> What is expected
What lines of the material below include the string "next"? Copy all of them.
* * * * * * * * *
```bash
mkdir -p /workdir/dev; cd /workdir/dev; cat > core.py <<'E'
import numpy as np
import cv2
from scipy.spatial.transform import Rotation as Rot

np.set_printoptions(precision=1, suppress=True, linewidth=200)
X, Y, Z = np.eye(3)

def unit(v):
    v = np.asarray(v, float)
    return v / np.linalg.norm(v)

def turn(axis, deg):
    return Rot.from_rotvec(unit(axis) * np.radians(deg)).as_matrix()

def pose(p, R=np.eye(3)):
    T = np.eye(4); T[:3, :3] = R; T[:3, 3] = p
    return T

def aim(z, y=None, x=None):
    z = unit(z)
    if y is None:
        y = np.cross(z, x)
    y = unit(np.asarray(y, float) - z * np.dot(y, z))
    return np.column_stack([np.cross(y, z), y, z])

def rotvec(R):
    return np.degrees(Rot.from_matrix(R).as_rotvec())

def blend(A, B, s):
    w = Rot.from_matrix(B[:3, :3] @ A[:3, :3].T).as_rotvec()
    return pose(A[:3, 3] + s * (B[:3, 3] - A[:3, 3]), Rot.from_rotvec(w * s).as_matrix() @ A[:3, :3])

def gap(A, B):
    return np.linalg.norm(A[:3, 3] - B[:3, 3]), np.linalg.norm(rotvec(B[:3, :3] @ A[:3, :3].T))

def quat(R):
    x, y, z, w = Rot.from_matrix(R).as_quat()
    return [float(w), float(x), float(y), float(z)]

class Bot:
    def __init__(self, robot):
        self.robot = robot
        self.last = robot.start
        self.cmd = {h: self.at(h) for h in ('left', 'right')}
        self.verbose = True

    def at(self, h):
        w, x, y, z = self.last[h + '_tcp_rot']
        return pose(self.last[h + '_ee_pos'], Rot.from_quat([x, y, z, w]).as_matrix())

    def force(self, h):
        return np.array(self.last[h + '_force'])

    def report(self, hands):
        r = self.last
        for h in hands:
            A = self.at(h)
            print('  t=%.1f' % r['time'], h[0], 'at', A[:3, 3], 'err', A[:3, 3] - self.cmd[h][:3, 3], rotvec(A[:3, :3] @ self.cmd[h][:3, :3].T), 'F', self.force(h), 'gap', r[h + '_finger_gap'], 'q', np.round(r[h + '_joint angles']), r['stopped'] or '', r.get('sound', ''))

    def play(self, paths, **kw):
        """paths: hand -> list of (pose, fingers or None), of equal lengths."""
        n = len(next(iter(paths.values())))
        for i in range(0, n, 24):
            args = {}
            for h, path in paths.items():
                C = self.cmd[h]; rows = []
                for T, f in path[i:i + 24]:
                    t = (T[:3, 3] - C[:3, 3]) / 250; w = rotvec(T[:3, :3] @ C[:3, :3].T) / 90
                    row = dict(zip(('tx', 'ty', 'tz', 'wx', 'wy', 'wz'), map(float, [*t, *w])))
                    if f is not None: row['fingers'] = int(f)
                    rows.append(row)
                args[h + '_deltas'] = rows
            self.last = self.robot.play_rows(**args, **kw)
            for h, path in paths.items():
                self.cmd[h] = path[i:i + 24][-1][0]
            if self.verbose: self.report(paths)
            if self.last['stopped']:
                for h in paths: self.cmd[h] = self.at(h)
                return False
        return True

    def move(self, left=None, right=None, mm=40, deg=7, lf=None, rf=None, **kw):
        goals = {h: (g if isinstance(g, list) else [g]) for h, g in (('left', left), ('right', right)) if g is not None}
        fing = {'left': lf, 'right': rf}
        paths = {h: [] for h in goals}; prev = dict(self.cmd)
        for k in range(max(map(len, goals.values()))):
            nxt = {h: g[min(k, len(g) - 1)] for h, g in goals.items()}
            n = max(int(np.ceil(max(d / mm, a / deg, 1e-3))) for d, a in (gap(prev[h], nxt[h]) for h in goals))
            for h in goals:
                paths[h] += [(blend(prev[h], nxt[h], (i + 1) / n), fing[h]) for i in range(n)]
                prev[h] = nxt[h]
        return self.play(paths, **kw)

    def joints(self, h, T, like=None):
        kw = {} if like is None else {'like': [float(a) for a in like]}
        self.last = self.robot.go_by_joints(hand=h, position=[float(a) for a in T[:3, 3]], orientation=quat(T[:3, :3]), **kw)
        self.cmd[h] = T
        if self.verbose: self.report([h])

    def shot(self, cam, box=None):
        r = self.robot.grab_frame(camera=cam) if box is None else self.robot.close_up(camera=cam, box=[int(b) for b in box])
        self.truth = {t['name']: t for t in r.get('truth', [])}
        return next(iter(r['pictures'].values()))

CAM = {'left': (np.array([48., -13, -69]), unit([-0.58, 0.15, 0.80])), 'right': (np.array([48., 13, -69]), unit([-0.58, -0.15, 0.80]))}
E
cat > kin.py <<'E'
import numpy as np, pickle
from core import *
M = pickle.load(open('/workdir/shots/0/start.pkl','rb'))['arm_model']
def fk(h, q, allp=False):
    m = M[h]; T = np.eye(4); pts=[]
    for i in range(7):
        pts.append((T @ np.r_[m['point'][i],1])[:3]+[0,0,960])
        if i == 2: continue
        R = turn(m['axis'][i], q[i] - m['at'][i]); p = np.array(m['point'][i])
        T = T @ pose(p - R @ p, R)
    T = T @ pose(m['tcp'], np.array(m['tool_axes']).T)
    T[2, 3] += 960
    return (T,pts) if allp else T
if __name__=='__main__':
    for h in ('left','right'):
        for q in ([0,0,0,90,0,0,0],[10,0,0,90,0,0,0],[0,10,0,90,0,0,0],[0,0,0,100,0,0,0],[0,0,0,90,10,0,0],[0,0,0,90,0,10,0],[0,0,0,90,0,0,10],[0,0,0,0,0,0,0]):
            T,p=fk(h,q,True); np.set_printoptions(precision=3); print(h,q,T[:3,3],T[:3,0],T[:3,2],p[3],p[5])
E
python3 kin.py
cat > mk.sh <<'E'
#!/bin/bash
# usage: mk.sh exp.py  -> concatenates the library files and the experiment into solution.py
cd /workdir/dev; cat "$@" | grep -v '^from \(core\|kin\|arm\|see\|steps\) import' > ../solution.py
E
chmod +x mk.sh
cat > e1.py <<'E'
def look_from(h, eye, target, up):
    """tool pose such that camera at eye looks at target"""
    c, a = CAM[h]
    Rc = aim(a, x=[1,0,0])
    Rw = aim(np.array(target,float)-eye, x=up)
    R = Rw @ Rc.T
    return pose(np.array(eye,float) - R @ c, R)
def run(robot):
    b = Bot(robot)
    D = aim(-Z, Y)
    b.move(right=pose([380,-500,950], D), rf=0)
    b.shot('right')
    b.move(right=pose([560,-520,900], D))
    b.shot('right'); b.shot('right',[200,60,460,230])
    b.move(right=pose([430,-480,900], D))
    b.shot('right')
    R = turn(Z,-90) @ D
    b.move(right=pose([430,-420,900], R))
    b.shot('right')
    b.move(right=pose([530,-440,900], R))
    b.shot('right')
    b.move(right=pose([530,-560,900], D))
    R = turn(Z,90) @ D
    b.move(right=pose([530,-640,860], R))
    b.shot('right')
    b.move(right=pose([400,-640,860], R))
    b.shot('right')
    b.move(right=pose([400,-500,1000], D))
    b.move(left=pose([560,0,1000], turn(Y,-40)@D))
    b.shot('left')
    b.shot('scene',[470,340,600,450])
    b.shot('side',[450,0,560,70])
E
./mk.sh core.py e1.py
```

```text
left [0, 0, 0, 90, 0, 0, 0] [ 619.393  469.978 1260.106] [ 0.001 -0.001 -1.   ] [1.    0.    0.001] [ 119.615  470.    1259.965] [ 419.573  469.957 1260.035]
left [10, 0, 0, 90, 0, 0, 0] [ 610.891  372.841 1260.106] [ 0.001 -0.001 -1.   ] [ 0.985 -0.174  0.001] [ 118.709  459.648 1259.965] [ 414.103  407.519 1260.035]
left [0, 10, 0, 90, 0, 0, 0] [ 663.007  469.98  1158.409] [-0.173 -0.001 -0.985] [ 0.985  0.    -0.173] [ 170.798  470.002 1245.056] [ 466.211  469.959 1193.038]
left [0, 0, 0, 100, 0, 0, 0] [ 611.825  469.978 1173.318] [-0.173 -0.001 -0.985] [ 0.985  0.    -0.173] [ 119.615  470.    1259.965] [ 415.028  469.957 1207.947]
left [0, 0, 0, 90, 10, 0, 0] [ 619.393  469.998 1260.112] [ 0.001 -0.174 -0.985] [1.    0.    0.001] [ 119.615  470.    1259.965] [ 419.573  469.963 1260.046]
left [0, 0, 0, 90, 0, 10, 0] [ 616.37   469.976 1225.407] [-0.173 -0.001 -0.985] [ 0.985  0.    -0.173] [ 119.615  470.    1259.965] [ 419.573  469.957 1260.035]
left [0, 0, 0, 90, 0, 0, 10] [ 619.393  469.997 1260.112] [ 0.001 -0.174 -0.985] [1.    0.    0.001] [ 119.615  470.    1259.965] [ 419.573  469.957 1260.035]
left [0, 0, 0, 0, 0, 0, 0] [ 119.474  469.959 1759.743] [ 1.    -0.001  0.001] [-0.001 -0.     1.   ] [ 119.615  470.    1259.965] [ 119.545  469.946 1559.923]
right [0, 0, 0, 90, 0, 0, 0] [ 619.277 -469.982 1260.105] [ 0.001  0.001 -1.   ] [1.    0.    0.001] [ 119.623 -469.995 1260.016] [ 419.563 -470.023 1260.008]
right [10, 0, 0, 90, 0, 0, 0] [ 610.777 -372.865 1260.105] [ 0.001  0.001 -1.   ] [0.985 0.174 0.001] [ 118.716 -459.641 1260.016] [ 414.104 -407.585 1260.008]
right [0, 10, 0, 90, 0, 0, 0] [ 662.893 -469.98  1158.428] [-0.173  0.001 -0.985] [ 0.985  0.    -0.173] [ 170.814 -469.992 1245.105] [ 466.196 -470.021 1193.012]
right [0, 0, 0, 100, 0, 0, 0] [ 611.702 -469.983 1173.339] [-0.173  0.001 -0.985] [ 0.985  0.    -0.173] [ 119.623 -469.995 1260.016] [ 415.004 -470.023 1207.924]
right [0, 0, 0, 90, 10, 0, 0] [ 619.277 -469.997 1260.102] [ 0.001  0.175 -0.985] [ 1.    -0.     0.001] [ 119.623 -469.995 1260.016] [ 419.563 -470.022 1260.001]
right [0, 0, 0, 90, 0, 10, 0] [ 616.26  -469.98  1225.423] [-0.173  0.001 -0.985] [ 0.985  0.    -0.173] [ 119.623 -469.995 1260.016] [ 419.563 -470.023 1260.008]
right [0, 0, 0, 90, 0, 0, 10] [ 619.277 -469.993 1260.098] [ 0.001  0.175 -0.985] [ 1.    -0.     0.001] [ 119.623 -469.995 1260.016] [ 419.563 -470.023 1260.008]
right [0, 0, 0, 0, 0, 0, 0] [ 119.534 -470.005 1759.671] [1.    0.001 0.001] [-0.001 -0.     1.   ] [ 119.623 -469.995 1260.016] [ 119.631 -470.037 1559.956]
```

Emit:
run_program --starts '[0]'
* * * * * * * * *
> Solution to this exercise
        n = len(next(iter(paths.values())))
        return next(iter(r['pictures'].values()))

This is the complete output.